- Signature date: August 10, 1863
- Subject: On Promotion of False Doctrines
- Number: 22 of the pontificate, 41 of the total
- Text: In English;

= Quanto conficiamur moerore =

1863 encyclical of Pope Pius IX

Quanto conficiamur moerore (or simply Quanto conficiamur) is an encyclical of Pope Pius IX, published on August 10, 1863, addressed to the College of Cardinals and Italian Episcopate.

Pius begins by addressing the hostility toward the Church throughout the world, particularly in Italy with the Piedmontese government. He condemns the errors of modern times and the spread of false ideas among some Catholics. He emphasizes that charity must be extended to those outside the Church and reproves the errors of selfishness and materialism. The Pope delivers a strong condemnation of those ecclesiastics and the “certain condemnable societies” of clergy who, with the approval of the Piedmontese government and Parliament, openly showed contempt for the Holy See and spread false doctrine.
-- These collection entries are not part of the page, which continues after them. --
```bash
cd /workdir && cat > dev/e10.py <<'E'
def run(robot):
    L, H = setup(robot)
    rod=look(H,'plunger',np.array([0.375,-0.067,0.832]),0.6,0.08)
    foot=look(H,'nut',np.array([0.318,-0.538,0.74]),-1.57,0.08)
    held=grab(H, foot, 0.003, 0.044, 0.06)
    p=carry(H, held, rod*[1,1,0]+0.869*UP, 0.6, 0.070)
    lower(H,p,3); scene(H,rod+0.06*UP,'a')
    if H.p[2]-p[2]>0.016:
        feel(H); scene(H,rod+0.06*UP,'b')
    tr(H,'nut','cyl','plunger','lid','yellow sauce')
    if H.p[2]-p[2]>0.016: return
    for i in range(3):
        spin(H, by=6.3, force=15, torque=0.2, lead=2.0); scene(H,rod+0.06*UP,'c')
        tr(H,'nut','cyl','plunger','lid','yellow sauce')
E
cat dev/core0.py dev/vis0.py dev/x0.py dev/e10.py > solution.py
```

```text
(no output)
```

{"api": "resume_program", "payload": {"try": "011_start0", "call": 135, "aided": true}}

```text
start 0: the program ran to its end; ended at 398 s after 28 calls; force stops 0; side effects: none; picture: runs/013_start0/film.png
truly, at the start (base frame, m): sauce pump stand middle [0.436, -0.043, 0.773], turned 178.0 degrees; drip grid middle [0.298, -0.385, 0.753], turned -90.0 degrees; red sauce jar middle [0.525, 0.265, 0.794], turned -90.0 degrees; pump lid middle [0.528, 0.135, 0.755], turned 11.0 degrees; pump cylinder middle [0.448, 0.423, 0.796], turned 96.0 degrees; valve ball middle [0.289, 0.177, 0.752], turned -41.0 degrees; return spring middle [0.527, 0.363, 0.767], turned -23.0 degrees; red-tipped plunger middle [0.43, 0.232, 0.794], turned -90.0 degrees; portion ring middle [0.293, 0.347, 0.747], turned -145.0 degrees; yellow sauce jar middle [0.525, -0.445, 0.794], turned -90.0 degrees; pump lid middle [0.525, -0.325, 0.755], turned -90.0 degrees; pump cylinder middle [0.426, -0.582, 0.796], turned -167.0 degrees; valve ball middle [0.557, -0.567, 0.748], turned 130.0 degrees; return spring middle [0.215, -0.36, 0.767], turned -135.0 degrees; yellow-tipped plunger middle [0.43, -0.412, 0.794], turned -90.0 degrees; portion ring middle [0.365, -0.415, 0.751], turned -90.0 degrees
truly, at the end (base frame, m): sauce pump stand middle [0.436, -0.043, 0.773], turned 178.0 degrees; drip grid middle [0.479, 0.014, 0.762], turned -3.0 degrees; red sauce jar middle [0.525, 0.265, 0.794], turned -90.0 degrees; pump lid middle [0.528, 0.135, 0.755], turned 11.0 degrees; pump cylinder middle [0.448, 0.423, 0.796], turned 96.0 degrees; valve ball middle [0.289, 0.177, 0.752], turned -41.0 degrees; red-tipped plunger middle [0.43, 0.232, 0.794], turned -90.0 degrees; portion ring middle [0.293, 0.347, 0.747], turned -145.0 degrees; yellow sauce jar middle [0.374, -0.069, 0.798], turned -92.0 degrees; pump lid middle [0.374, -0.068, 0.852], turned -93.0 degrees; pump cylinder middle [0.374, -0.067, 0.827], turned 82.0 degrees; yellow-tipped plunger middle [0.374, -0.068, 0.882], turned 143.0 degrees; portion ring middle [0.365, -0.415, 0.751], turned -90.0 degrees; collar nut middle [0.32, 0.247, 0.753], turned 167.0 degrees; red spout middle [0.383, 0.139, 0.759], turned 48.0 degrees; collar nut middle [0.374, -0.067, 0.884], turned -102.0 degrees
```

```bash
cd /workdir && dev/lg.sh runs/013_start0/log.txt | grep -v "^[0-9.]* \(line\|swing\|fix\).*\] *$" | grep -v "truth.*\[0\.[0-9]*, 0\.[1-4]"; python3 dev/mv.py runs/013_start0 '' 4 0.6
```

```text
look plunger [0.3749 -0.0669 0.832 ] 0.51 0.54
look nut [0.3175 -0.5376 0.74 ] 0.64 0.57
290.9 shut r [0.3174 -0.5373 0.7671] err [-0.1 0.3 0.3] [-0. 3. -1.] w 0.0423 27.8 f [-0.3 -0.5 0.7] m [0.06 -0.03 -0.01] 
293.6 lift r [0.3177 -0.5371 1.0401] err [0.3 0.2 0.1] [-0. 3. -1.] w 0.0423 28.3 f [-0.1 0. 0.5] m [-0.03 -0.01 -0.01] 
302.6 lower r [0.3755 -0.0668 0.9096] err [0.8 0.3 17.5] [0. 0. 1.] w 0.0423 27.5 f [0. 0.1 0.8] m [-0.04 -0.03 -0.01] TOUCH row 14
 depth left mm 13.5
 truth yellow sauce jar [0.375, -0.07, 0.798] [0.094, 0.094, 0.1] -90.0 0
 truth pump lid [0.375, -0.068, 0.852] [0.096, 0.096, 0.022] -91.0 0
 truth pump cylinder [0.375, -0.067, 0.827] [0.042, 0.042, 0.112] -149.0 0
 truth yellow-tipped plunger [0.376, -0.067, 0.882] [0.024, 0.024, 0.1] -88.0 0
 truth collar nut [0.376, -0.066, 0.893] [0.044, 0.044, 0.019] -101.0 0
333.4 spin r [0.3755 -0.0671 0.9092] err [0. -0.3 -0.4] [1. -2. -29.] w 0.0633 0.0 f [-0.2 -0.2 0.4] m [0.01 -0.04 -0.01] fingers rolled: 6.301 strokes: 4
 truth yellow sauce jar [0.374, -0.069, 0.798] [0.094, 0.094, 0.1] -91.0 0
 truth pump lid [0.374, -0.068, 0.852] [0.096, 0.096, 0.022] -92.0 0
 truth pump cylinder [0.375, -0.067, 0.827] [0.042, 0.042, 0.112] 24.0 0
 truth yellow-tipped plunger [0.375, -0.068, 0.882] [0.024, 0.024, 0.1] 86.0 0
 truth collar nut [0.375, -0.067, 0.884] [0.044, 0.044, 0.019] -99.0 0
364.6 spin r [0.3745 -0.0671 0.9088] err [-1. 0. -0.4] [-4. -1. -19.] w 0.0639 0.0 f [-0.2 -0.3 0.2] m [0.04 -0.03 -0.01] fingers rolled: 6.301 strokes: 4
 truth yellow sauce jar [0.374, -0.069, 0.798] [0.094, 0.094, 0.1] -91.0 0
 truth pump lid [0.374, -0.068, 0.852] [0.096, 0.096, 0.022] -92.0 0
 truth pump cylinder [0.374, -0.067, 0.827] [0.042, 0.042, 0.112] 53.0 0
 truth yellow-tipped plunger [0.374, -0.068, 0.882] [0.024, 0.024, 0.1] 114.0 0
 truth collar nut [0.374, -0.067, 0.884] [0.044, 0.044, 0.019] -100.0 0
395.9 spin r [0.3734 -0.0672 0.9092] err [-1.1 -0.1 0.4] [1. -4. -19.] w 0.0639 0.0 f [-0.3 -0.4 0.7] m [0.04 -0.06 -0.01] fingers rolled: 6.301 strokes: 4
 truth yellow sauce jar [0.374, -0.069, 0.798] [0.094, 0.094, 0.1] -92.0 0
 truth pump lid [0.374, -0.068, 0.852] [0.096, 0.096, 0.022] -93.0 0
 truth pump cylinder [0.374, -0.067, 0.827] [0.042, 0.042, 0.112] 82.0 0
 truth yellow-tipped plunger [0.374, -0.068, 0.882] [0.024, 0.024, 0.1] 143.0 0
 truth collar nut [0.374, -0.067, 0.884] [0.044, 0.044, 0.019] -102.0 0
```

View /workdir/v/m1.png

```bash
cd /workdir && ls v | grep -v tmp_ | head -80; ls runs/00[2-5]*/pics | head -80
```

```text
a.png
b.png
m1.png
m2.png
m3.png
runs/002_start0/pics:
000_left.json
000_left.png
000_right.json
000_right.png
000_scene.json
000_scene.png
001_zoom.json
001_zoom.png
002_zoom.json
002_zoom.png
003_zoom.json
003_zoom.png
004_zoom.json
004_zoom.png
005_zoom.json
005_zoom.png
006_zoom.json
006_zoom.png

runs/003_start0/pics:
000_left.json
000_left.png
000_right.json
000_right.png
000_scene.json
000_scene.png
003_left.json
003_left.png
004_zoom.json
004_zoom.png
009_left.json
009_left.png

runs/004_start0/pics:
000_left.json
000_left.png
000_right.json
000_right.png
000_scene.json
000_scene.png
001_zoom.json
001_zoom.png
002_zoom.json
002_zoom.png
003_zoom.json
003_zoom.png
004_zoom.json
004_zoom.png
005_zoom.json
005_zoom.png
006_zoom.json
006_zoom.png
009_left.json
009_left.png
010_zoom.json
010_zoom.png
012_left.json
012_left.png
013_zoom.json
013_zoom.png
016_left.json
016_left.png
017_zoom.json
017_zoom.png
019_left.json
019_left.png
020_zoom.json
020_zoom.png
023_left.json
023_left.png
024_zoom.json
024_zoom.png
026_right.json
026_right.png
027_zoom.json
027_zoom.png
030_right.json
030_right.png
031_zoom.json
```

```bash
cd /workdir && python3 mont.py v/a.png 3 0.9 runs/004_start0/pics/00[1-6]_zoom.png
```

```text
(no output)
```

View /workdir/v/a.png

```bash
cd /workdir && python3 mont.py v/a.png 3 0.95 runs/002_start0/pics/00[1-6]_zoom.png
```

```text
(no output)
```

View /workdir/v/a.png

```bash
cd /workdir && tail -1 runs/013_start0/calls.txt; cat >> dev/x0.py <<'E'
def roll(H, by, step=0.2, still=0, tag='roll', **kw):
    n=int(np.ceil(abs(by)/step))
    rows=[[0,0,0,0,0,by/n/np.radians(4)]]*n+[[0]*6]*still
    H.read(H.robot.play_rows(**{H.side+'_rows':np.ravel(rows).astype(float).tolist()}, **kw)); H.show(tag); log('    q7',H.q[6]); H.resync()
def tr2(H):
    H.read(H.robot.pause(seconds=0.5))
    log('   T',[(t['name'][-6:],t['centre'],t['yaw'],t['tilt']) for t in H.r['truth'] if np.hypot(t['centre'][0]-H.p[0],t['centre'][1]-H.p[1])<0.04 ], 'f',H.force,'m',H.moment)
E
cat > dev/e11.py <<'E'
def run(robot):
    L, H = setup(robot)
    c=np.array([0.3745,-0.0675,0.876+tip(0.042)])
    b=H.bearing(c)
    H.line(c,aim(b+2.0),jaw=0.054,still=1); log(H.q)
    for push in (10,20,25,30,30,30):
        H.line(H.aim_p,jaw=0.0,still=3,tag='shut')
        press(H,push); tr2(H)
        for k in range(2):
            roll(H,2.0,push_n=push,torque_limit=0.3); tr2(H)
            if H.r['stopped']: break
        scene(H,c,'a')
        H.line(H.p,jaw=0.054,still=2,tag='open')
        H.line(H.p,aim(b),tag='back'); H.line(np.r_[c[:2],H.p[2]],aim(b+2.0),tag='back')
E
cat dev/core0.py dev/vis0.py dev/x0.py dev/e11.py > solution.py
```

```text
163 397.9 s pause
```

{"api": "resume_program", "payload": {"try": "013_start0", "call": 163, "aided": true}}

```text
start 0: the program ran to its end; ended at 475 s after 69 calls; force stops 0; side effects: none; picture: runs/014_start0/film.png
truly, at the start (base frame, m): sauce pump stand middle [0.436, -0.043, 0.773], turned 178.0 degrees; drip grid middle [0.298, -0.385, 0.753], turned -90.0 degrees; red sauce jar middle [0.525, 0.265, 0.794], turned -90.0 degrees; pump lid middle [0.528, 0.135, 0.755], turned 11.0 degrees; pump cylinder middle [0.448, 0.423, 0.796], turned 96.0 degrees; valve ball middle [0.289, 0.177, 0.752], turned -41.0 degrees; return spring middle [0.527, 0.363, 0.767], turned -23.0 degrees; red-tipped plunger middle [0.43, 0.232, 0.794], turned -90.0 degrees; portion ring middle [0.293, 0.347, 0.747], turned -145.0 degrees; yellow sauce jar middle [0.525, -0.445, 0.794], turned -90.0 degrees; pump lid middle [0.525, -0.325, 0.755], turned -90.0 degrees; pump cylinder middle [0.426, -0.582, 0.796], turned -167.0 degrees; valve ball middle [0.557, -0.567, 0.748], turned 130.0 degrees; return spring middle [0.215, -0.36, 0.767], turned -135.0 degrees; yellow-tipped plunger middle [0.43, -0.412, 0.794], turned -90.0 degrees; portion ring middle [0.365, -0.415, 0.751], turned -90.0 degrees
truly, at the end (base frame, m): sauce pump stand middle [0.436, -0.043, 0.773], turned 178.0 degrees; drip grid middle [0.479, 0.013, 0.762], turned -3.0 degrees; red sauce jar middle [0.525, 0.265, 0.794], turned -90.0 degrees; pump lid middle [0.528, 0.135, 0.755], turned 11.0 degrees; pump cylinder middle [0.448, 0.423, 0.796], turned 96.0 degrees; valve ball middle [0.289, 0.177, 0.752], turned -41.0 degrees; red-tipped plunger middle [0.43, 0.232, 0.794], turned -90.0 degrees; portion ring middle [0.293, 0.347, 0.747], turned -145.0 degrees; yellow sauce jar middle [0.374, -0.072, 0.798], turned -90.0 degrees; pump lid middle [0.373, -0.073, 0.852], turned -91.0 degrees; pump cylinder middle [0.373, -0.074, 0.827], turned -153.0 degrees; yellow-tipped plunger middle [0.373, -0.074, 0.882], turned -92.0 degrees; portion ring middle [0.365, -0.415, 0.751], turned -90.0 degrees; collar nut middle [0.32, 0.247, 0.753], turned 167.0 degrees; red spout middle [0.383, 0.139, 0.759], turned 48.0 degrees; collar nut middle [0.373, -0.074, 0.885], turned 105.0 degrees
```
Notably, the encyclical addresses the subject of salvation outside of the church. Beginning by rebuking the belief that eternal salvation could be attained even while "living in error and alienated from the true faith and Catholic unity," Pius recognizes that there are "those who are struggling with invincible ignorance about our most holy religion. Sincerely observing the natural law and its precepts inscribed by God on all hearts and ready to obey God, they live honest lives and are able to attain eternal life by the efficacious virtue of divine light and grace." The Pope then strongly reaffirms the teaching of extra Ecclesiam nulla salus and affirms that those who oppose the teaching of the church or are "stubbornly separated" from it cannot obtain eternal salvation. The encyclical gives praise for those clergy, consecrated virgins, and people of Italy who have remained faithful and ends on a hopeful note.